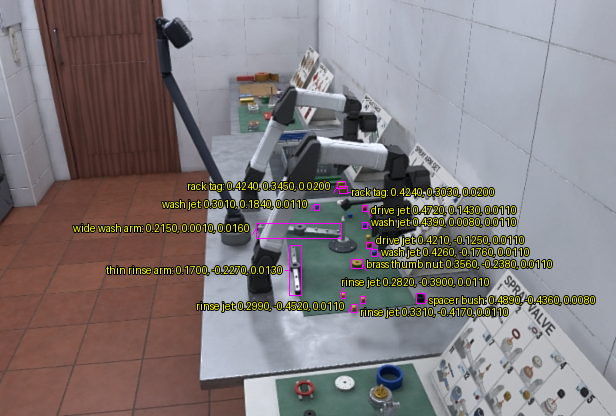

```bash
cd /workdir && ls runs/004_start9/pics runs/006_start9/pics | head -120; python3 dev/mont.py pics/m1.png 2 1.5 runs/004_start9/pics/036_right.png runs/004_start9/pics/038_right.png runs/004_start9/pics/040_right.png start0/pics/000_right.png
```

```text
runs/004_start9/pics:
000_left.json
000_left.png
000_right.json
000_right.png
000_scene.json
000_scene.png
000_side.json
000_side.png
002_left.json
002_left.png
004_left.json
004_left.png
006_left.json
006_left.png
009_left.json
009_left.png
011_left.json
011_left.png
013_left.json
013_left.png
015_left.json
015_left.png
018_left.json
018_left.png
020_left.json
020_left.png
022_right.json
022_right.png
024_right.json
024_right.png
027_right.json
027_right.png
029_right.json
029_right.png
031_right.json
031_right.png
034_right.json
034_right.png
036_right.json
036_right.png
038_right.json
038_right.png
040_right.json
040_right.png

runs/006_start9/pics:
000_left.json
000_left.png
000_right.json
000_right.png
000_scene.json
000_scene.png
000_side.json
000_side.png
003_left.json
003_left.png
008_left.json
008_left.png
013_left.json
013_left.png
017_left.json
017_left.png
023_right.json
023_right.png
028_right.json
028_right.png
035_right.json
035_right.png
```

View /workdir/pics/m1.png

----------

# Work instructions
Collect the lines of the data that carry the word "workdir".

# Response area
cd /workdir && ls runs/004_start9/pics runs/006_start9/pics | head -120; python3 dev/mont.py pics/m1.png 2 1.5 runs/004_start9/pics/036_right.png runs/004_start9/pics/038_right.png runs/004_start9/pics/040_right.png start0/pics/000_right.png
View /workdir/pics/m1.png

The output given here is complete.